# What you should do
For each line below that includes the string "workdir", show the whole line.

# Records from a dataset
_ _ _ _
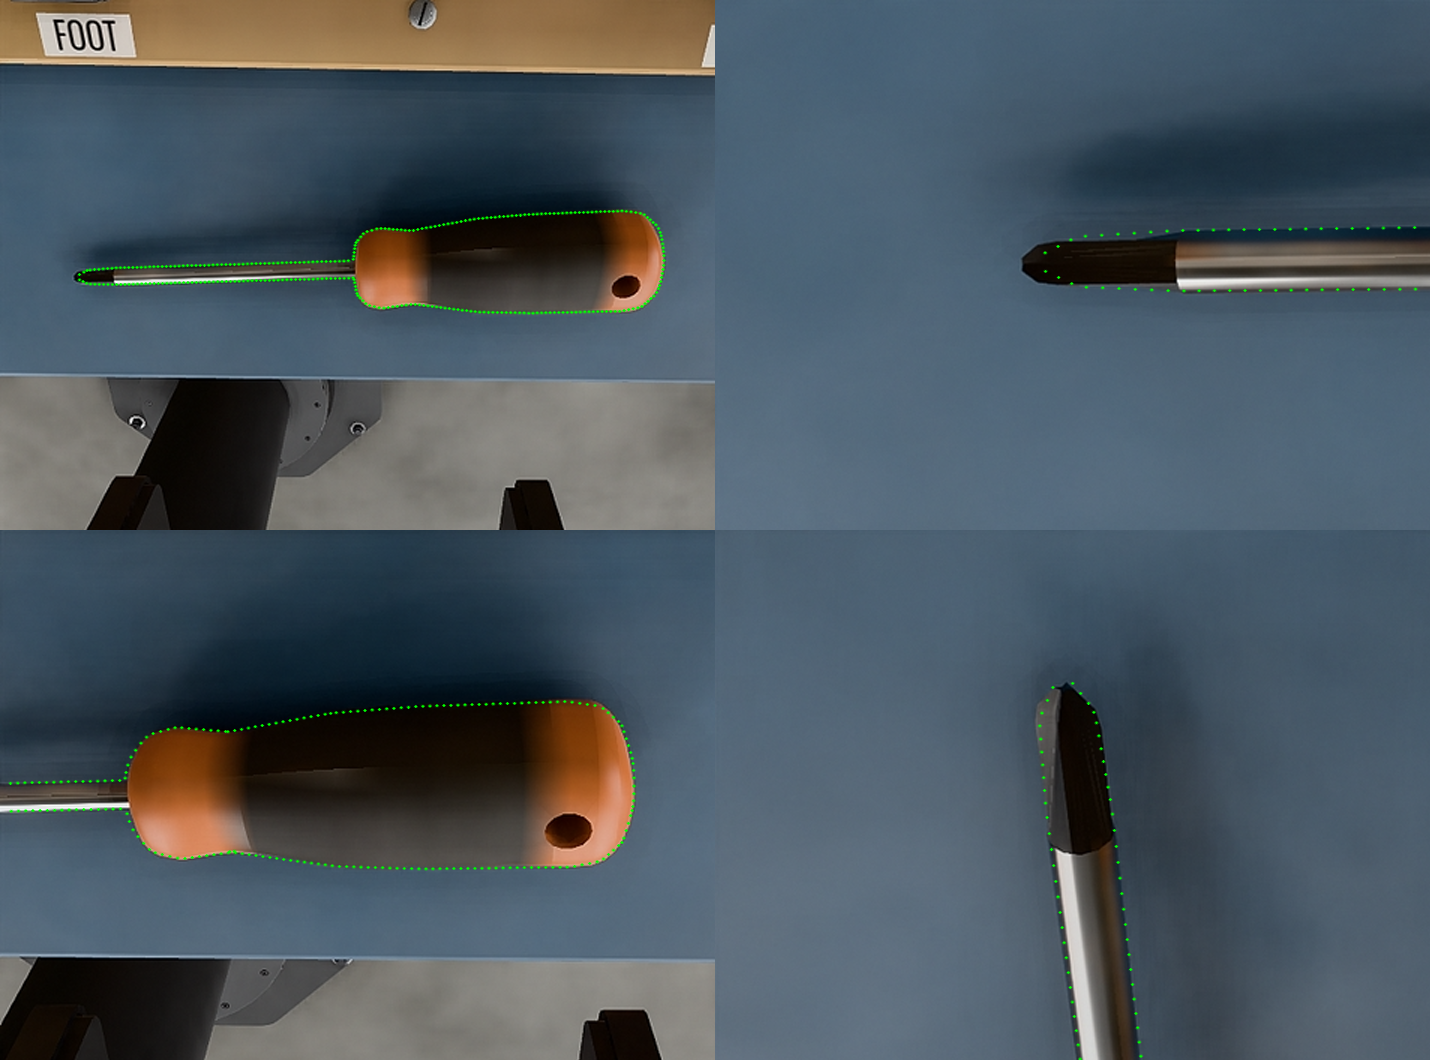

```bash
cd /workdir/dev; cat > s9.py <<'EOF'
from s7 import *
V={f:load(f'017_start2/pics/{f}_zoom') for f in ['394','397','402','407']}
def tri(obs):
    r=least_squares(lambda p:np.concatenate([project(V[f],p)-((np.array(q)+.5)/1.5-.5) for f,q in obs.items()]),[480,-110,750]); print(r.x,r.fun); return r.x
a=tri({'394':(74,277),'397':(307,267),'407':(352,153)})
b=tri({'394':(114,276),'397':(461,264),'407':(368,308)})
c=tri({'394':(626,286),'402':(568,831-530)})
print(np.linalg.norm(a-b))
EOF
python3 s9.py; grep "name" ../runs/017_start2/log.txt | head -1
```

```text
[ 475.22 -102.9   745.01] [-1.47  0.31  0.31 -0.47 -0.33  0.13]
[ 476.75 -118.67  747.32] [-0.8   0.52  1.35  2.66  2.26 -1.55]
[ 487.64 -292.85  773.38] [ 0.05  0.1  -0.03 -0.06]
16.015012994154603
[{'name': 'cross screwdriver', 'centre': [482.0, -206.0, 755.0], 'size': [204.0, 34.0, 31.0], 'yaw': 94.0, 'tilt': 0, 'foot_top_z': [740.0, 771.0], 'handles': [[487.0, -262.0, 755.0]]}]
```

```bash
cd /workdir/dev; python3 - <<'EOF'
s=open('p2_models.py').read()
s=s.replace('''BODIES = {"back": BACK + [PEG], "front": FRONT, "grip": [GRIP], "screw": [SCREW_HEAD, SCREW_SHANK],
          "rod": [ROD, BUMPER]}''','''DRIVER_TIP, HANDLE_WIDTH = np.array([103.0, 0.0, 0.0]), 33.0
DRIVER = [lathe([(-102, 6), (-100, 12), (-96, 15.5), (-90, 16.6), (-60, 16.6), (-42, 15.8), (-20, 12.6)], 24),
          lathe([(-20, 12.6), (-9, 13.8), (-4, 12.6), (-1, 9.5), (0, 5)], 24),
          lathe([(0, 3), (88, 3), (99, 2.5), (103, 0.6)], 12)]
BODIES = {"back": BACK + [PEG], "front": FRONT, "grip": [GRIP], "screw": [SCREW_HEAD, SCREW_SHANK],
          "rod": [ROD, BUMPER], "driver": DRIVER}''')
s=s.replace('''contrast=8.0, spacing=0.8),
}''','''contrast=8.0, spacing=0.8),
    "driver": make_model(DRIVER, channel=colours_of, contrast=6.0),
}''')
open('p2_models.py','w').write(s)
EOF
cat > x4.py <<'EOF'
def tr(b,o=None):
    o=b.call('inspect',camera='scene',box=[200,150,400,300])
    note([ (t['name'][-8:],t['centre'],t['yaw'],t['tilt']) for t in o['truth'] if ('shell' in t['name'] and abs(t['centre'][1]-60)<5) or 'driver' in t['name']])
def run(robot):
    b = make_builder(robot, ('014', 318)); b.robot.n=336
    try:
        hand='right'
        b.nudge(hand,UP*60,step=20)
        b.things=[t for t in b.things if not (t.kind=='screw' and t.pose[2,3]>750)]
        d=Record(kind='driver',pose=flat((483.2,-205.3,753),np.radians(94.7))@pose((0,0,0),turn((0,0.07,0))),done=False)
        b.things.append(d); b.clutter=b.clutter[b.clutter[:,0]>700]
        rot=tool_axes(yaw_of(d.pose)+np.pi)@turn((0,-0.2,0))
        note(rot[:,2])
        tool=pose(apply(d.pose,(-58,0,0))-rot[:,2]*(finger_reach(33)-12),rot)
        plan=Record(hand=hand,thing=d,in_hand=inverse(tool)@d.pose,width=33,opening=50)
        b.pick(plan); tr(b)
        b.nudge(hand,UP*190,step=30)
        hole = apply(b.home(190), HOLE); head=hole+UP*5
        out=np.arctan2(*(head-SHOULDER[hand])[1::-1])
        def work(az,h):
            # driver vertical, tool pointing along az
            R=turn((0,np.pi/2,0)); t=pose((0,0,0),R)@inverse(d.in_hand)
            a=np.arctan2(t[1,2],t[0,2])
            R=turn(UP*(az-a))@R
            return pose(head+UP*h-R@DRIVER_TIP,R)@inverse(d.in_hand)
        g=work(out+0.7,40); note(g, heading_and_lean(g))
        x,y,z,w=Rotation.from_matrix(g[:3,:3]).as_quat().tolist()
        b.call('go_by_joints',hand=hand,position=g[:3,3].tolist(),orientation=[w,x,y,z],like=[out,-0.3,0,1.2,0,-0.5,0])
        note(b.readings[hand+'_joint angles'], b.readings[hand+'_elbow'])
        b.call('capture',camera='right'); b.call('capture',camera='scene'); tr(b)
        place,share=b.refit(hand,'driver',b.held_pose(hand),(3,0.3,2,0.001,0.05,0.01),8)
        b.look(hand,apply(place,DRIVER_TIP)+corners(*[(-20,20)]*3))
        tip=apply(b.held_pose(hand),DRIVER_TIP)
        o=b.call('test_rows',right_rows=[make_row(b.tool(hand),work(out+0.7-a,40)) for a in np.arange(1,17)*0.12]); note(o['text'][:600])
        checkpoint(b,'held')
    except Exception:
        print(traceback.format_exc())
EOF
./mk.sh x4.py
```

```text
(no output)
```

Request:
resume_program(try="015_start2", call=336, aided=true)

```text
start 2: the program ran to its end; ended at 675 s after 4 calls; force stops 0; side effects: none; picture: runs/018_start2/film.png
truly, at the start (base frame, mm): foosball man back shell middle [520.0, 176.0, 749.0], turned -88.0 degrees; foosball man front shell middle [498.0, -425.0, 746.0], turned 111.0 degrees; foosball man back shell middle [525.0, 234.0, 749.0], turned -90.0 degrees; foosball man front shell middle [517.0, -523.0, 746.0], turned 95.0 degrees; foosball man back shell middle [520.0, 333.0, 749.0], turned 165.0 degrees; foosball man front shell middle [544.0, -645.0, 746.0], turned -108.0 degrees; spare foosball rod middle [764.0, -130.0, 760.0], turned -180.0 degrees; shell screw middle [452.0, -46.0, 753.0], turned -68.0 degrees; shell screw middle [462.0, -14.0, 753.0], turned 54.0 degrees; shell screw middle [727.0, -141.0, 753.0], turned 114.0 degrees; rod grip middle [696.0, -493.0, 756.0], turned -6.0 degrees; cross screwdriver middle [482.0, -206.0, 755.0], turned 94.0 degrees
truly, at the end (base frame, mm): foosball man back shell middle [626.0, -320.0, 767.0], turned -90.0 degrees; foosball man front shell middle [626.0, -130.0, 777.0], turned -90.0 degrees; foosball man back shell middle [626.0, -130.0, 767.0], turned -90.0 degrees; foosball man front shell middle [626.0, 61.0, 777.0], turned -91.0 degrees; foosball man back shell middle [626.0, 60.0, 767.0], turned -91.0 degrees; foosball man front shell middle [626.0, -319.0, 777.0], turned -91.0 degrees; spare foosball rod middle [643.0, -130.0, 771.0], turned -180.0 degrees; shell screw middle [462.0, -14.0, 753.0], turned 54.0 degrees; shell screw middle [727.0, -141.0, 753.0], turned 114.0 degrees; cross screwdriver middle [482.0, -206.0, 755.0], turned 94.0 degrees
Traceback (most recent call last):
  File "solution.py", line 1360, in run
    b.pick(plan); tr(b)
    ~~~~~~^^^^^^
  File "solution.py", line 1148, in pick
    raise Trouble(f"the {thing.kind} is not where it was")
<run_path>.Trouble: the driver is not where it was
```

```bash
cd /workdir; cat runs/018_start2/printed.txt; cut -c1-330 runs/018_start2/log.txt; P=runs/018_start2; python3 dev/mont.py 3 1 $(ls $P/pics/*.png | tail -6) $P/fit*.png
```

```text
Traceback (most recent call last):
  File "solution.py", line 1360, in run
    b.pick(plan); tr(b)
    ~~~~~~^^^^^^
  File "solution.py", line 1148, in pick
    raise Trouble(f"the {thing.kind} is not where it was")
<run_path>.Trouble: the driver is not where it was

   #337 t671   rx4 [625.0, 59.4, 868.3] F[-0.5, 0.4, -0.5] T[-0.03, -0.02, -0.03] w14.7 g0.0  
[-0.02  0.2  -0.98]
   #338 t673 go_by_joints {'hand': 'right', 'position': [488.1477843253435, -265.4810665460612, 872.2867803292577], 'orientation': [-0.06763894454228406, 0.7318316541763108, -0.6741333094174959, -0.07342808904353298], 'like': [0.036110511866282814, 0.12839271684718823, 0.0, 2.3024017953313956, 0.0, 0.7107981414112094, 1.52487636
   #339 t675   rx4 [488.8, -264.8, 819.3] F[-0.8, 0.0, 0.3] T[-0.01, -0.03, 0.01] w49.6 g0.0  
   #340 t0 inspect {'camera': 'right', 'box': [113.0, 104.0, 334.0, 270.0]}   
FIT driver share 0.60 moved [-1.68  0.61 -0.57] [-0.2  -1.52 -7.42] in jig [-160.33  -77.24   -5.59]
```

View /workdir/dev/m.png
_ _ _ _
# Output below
cd /workdir/dev; cat > s9.py <<'EOF'
cd /workdir/dev; python3 - <<'EOF'
cd /workdir; cat runs/018_start2/printed.txt; cut -c1-330 runs/018_start2/log.txt; P=runs/018_start2; python3 dev/mont.py 3 1 $(ls $P/pics/*.png | tail -6) $P/fit*.png
View /workdir/dev/m.png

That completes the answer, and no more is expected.